A Splintered Reed of a Staff
by Ari Bussel
It seems everyone gave up on Mubarak. Rulers under duress mistakenly believe that keeping quiet and protecting their individual turfs is the necessary remedy, but it is not. While Iran talks about the shockwaves reeling through the Middle East, there is no united front of the Arab League, or for that matter, of any of the major Arab leaders.
Talk about friends in time of need. Everyone already seems to be eulogizing President Mubarak's rule. Exactly at a time that encouragement and support are needed most, everyone seems to have disappeared.
If the strongest of the Arab countries falls, the rest will undoubted follow. If Egypt tumbles, then Saudi Arabia, already in the range of missiles, will experience an exodus from the Holy Land to a less precarious life in American exile. They, the leaders of the Arab world, should have immediately come out and say, in response to the US threats against President Mubarak: "We are making $1.5b available to President Mubarak and to his people, the nation of Egypt."
There are two very active participants as the players on the global chessboard rearrange positions: Iran and the United States of America. One is left to wonder which, if not both, are instigating current events.
As individuals, we are attracted to power, or the image thereof. It can be someone with a lot of money or another working for a large institution. We often assign to their opinions and statements great value, only because of the association with wealth or institutional power. Likewise, when countries around the Middle East look around, they see Iran leading, setting the pace and visibly taking a position.
Immediately following Iran is Hamas and Hezbollah, both financed and armed by Iran.
The bully and its cronies are neither afraid nor hesitant. It is their party; it is their homerun.
Turkey tried to re-assert its position as the leader of the Islamic world, thus alienating itself from the West, particularly Europe, and thereby losing popularity in the Arab world.
Thus, on the Middle East chessboard, there is just one main player at the moment: IRAN.
The other player is the hated Satan, the Devil with all its pretended might--America. While Iran seems to be commenting, the USA has taken a leading role in promoting the uprising in Egypt.
There are reports that the uprising is a direct result of American incitement of the past two and a half years, active undermining of Mubarak's rule by the USA while pretending to be a respectful friend.
While these reports may be exaggerated, they are not just conspiracy theories. The US Administration has not shied away from being actively involved during the last few days. "Democracy" is heard time and again, and instead of supporting President Mubarak, the Obama-Biden-Clinton team has done everything outwardly possibly to further undermine his administration.

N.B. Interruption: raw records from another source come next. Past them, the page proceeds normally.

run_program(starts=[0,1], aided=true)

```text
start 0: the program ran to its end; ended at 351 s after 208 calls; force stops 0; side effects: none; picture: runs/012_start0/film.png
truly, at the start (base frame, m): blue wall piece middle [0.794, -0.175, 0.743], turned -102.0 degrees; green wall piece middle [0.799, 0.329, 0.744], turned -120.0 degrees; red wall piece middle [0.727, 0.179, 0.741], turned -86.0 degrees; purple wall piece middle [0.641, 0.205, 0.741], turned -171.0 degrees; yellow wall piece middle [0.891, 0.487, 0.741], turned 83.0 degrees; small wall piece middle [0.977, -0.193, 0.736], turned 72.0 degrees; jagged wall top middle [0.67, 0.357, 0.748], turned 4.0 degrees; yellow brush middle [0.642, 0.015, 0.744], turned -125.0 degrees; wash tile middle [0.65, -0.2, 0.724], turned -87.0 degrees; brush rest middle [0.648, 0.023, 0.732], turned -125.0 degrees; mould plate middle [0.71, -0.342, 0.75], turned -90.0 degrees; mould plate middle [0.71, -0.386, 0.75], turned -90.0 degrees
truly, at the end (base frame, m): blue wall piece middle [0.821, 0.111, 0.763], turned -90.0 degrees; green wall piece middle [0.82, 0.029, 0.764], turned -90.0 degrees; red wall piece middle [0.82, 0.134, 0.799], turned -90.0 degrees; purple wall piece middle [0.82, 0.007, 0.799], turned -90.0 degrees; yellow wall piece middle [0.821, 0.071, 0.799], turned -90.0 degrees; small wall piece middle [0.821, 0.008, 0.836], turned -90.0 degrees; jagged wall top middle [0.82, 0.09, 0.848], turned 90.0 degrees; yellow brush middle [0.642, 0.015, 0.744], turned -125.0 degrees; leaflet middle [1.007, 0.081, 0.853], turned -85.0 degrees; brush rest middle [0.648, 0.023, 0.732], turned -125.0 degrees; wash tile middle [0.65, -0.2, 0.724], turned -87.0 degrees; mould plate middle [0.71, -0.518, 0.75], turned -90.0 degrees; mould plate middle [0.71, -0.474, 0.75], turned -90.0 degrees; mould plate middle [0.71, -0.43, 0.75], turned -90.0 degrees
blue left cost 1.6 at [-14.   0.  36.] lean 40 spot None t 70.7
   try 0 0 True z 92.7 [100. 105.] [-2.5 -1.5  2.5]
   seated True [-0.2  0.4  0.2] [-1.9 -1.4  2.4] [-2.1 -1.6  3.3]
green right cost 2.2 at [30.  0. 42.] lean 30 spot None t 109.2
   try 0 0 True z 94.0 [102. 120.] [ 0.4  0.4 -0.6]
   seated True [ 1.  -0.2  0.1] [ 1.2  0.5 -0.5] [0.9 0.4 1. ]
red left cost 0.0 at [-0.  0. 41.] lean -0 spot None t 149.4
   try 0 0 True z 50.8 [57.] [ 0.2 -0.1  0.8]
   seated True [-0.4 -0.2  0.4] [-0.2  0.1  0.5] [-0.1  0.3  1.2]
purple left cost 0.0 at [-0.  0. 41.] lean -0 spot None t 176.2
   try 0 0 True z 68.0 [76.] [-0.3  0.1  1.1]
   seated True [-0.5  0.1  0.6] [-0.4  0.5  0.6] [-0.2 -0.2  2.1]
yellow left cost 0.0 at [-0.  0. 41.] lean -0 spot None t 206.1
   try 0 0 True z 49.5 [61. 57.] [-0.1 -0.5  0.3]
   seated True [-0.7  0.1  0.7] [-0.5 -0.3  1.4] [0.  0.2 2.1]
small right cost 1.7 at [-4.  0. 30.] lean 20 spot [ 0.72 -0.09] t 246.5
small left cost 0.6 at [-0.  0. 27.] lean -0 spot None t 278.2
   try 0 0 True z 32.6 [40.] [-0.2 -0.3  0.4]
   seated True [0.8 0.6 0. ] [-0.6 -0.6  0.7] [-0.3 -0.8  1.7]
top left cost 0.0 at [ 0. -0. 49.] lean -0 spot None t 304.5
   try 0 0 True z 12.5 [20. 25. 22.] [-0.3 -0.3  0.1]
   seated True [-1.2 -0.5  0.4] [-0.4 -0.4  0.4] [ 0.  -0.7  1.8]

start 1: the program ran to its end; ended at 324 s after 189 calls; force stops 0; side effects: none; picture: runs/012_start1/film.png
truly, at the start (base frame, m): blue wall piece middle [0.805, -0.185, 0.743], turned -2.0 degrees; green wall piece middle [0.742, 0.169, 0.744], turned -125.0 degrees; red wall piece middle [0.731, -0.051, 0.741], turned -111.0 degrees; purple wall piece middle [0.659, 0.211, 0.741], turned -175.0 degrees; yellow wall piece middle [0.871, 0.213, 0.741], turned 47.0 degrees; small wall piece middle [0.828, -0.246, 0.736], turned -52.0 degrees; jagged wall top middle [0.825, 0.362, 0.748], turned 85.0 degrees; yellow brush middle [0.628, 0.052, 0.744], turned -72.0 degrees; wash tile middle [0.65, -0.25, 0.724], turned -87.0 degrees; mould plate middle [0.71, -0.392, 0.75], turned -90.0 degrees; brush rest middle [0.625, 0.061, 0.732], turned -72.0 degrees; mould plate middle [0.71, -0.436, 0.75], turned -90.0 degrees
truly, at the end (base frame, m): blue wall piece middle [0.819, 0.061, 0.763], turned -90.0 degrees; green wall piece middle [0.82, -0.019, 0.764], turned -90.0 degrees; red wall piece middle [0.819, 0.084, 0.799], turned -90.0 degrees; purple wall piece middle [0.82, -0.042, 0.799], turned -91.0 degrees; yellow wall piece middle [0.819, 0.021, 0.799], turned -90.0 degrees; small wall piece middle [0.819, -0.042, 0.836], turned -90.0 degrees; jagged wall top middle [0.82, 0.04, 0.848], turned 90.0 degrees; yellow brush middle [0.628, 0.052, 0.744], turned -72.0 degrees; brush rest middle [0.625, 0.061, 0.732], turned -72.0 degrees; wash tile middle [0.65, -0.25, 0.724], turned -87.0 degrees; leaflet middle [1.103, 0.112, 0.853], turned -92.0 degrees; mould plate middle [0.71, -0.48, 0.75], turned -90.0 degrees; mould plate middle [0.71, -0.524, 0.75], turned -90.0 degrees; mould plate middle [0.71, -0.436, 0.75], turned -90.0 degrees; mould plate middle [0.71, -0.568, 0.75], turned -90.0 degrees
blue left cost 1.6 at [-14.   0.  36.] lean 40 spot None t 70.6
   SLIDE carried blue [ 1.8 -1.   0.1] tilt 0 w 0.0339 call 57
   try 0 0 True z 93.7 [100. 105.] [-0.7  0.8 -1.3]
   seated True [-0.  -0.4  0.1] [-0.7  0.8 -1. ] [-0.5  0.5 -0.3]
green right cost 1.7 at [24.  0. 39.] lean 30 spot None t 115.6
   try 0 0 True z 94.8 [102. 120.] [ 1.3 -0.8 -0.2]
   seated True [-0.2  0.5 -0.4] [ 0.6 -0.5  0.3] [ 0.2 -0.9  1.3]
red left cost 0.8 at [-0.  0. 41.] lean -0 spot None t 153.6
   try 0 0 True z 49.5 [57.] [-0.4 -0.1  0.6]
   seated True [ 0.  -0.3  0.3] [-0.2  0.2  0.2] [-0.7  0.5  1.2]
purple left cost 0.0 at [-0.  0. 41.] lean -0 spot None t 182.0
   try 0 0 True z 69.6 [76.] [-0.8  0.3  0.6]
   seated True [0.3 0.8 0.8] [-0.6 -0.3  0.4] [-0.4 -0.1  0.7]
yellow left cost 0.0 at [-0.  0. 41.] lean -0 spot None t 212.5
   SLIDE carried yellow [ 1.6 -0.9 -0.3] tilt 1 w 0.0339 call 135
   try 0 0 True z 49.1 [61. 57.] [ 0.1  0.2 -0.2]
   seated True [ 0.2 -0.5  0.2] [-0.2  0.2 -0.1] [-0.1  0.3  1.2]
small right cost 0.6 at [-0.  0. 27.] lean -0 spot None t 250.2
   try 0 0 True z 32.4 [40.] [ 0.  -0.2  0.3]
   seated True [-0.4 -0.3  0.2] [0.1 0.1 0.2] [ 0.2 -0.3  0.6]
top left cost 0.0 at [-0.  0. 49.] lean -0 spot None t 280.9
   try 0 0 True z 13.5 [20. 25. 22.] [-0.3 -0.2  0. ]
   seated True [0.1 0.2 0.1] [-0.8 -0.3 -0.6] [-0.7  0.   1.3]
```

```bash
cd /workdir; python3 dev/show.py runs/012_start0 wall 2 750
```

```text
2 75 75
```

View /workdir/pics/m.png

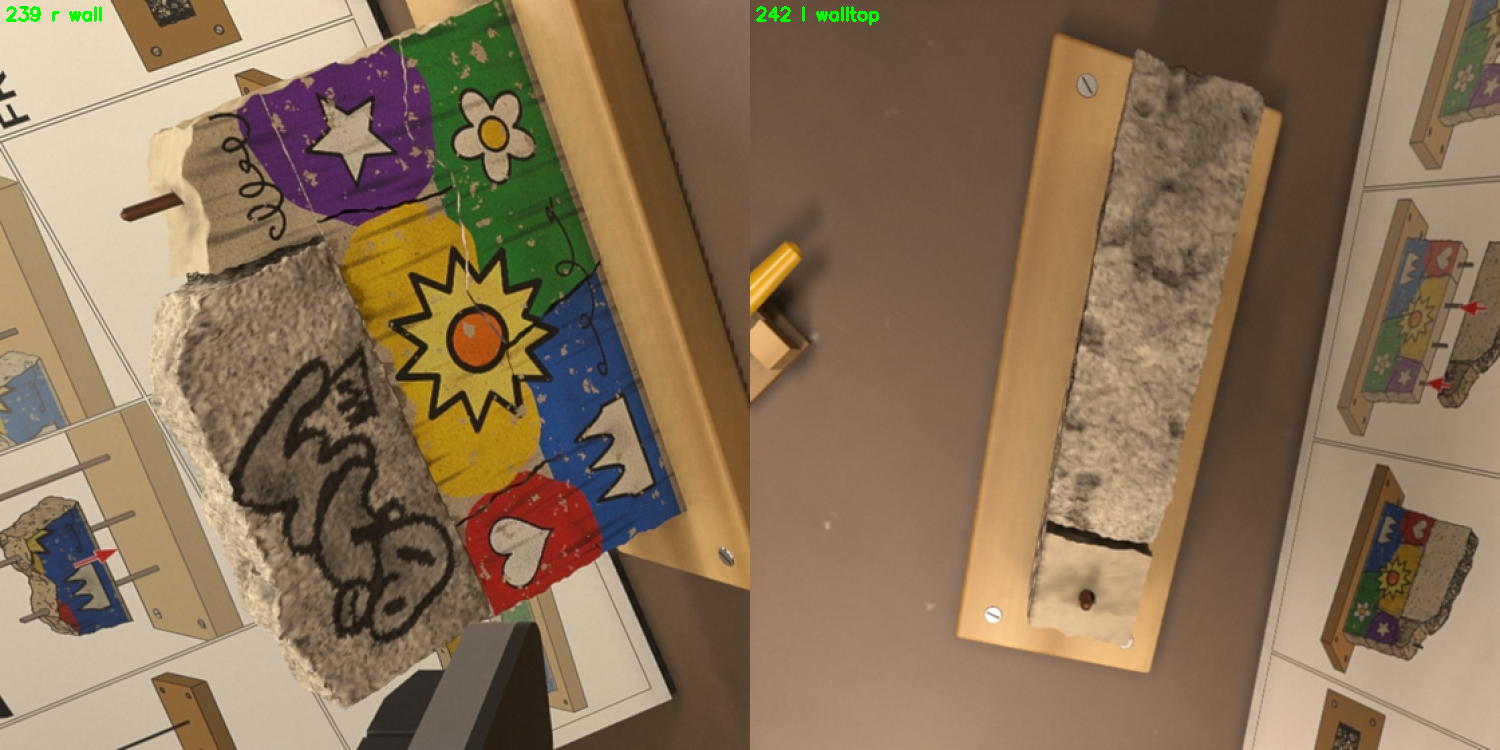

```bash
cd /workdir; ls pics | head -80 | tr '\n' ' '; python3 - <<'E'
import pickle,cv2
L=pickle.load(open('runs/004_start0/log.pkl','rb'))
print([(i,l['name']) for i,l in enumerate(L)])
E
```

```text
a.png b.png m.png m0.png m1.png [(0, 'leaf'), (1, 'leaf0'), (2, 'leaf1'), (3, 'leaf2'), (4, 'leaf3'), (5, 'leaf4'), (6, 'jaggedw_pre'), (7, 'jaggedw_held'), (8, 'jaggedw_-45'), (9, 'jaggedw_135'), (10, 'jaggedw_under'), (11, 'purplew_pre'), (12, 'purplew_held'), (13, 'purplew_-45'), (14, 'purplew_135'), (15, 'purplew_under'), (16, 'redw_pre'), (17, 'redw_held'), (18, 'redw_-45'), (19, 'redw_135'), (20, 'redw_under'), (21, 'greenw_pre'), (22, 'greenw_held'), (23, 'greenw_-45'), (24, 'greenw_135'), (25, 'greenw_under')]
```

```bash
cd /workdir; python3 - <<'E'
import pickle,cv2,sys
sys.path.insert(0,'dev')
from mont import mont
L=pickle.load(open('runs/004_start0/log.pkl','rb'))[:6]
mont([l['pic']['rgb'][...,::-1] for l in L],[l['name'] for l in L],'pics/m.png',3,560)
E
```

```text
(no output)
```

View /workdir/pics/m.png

From where does this newly found animosity come? Nobel Laureate Obama in his Cairo Speech in 2009 dedicated a whole section to Democracy in the Middle East, yet, not one word about Egypt. Is it possible that as he stood and bowed to the Muslim World all the while he was dispatching his forces (the CIA, NGOs financed by the Federal Government and others) to work against the Mubarak regime?
If these are your friends, there is no need for enemies. America has sent a clear signal to the other Arab rulers--our word is worthless, our friendship superficial and our loyalties will change as the wind blows.